Con la entrada en vigor de la ley que regula la producción y distribución de cannabis en Uruguay, no sólo se legisla acerca del consumo recreativo de marihuana: también se abre la puerta a la recuperación del cultivo de la planta del cáñamo, un nuevo filón para una industria casi tan antigua como el mundo.

Replanteo

Corría el año 2006. Uruguay vivía el segundo año de gobierno del Frente Amplio, tras la histórica victoria electoral de Tabaré Vázquez, que puso fin a la alternancia de los dos partidos tradicionales que hasta entonces se habían disputado el poder en el país. El gobierno de izquierdas auguraba cambios, pero todavía en aquel entonces la liberalización del cultivo de marihuana se antojaba un ideal remoto, representado por los movimientos sociales, pero alejado aún de la agenda política.

Fue en aquel año cuando Fabrizio Giamberini, un empresario uruguayo interesado en los usos industriales del cáñamo, obtuvo la autorización del Instituto Nacional de Investigaciones Agropecuarias de Uruguay (INIA) para instalar la primera plantación experimental de cannabis  del país.

No era una tarea fácil ya que, en aquel momento, la legislación uruguaya no distinguía entre los diferentes tipos de cannabis. “Las plantas que emplea la industria del cáñamo son variedades sin THC (tetrahidrocannabinol). Se obtienen mediante cruzas de diferentes genéticas de la planta, que por un proceso de selección natural derivan en plantas no psicoactivas”, puntualiza el empresario.

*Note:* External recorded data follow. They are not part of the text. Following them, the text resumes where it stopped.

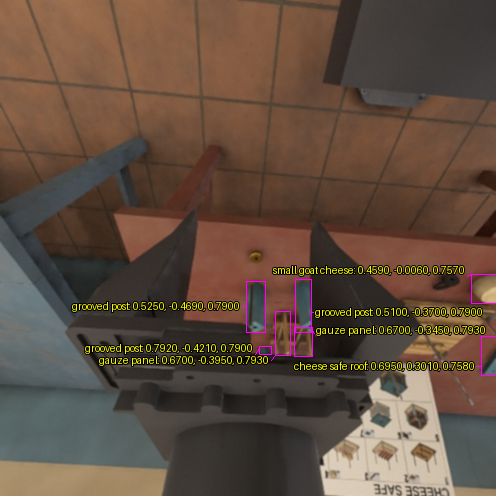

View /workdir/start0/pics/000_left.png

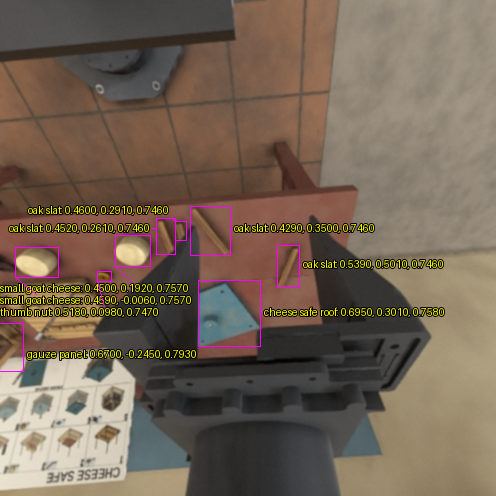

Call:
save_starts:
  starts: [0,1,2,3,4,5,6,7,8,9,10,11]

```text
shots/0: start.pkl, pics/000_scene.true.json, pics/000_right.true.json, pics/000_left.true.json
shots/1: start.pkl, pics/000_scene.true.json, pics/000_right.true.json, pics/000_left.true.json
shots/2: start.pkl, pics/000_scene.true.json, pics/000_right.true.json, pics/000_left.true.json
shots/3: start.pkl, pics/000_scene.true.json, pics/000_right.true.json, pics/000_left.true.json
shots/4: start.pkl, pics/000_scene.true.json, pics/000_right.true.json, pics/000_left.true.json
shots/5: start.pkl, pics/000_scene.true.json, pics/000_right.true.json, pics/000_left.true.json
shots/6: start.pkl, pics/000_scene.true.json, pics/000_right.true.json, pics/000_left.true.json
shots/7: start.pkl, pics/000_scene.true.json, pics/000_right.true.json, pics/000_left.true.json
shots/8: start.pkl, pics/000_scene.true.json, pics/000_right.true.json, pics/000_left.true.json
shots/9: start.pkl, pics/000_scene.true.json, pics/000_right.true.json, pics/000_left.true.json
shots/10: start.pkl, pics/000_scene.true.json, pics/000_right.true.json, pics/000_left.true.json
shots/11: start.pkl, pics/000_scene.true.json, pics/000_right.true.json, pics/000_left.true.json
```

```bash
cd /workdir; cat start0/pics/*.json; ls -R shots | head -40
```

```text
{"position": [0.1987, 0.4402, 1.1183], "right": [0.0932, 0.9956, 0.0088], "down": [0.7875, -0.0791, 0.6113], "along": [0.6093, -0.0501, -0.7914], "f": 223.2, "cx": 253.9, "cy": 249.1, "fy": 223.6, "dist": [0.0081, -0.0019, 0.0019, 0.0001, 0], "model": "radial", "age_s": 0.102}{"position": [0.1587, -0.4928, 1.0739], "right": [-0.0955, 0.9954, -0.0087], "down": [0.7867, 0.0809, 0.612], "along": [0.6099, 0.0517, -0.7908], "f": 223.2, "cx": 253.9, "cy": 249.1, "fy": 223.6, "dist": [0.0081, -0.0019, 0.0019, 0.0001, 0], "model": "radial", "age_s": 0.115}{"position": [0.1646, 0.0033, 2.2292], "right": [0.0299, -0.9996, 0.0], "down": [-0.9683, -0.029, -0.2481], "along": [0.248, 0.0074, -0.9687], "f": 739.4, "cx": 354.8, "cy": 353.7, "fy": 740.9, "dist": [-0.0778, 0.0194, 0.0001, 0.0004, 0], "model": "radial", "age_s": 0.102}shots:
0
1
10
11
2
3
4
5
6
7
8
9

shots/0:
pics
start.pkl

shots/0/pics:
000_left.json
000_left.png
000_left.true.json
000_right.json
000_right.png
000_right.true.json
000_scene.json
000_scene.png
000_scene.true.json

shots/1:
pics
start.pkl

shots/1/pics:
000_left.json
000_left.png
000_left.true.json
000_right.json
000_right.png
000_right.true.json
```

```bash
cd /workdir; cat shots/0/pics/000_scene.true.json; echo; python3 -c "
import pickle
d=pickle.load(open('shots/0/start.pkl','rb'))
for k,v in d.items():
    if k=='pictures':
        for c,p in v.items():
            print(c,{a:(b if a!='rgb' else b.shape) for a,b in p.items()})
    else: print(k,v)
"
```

Para convencer al Estado uruguayo de que el cannabis tenía usos distintos al recreativo, y de que la planta por sí sola no constituía una droga, Giamberini se reunió con agentes políticos para promover diferentes protocolos que generasen un cambio legal. Si se quería crear un mercado del cáñamo en Uruguay, era necesario obtener “variedades de cannabis industrial certificadas”, y establecer “mecanismos de control y muestreo” para garantizar que las plantas no fuesen destinadas al mercado de la droga.

En mitad de este proceso, Giamberini se encontró con una realidad inesperada: los movimientos a favor de la legalización del cultivo de marihuana comenzaban a ganar fuerza. Las manifestaciones públicas pidiendo un cambio de rumbo en la legislación sobre el cannabis eran cada vez más frecuentes y numerosas, y el poder político parecía dispuesto a escuchar las reivindicaciones. Era el caldo de cultivo de un proyecto de ley que acabaría germinando en el invierno de 2013.

El viento soplaba a favor, y el visionario Giamberini se decidió a crear la primera empresa especializada en el cultivo de cáñamo con fines industriales en toda Sudamérica: The Latin America Hemp Trading (The LAHT), una compañía pionera en el sector y radicada en Uruguay.